Are GPs the right professionals to rule on fitness to work?

by Dr Gordon Parker 4 Apr 2008
by Dr Gordon Parker 4 Apr 2008

Even before Dame Carol Black’s Review of the Health of the Working Age Population was published, health minister Alan Johnson had already raised the subject of sicknotes. He talked about creating a ‘well note’ culture, concentrating on an individual’s capabilities.

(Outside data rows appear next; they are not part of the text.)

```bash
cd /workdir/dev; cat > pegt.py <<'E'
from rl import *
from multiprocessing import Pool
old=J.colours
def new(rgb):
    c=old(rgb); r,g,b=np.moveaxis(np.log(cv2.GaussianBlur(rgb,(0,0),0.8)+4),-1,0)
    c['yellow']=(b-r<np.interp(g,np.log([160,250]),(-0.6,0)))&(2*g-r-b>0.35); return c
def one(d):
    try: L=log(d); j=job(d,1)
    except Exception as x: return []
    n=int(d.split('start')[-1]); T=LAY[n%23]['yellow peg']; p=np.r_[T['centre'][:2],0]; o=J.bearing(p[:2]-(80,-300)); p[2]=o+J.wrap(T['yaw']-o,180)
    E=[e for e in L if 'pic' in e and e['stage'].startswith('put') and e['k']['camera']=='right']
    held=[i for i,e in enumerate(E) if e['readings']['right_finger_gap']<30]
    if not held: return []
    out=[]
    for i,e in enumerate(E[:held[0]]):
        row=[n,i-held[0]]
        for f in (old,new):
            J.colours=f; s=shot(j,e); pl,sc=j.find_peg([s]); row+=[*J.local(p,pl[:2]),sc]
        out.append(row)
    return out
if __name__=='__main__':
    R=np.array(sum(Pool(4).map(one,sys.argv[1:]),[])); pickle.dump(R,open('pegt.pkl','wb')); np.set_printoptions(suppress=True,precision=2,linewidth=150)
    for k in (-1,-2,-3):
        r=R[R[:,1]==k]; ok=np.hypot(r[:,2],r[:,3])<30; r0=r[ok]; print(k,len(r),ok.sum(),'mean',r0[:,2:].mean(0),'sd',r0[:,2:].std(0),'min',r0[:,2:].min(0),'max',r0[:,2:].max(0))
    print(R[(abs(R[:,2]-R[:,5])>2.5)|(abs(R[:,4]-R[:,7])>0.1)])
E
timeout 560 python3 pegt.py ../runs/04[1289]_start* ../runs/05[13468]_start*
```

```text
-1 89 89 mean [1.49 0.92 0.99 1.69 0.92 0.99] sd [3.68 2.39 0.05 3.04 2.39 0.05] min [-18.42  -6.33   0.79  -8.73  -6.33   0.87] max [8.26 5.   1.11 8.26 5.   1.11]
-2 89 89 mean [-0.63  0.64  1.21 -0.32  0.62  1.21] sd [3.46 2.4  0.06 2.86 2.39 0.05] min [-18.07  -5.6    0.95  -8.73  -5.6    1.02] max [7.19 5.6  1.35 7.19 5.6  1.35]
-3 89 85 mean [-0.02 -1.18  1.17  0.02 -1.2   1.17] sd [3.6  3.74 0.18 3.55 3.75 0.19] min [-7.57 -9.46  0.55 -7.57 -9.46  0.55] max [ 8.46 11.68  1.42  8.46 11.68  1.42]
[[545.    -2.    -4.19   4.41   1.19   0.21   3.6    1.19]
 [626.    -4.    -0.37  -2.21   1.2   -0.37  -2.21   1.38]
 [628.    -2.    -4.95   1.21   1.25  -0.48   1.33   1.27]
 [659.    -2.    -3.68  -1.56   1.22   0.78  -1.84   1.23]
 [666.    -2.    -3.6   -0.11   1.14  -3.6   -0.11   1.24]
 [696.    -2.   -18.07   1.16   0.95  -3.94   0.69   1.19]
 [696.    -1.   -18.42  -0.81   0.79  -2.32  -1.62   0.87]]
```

Not surprisingly, there was a flurry of debate among GPs about how much more work this would entail, what the practical changes to the certification system might be, and – most importantly – whether they actually have the competencies to judge a patients’ capabilities in any particular work situation. They don’t know the workplace, don’t understand the nature of the tasks in the patient’s job, and don’t understand the hazards and risks. “Isn’t this the job of occupational health professionals?” they ask.


Impact of guidance


What do we know about the present sicknote system? The purpose of a Med 3 or Med 5 is to certify eligibility for state benefits. There are detailed rules about medical certification on the HM Revenue & Customs website,1 and extensive guidance from the Department for Work and Pensions (DWP).2 It has produced desktop guides on certification for GPs, and detailed information in A guide for Registered Medical Practitioners. However, I have been leading a session on OH for GP registrars for the past 10 years, and it is very rare to find a GP registrar who has ever seen or referred to DWP desk aids or other guidance.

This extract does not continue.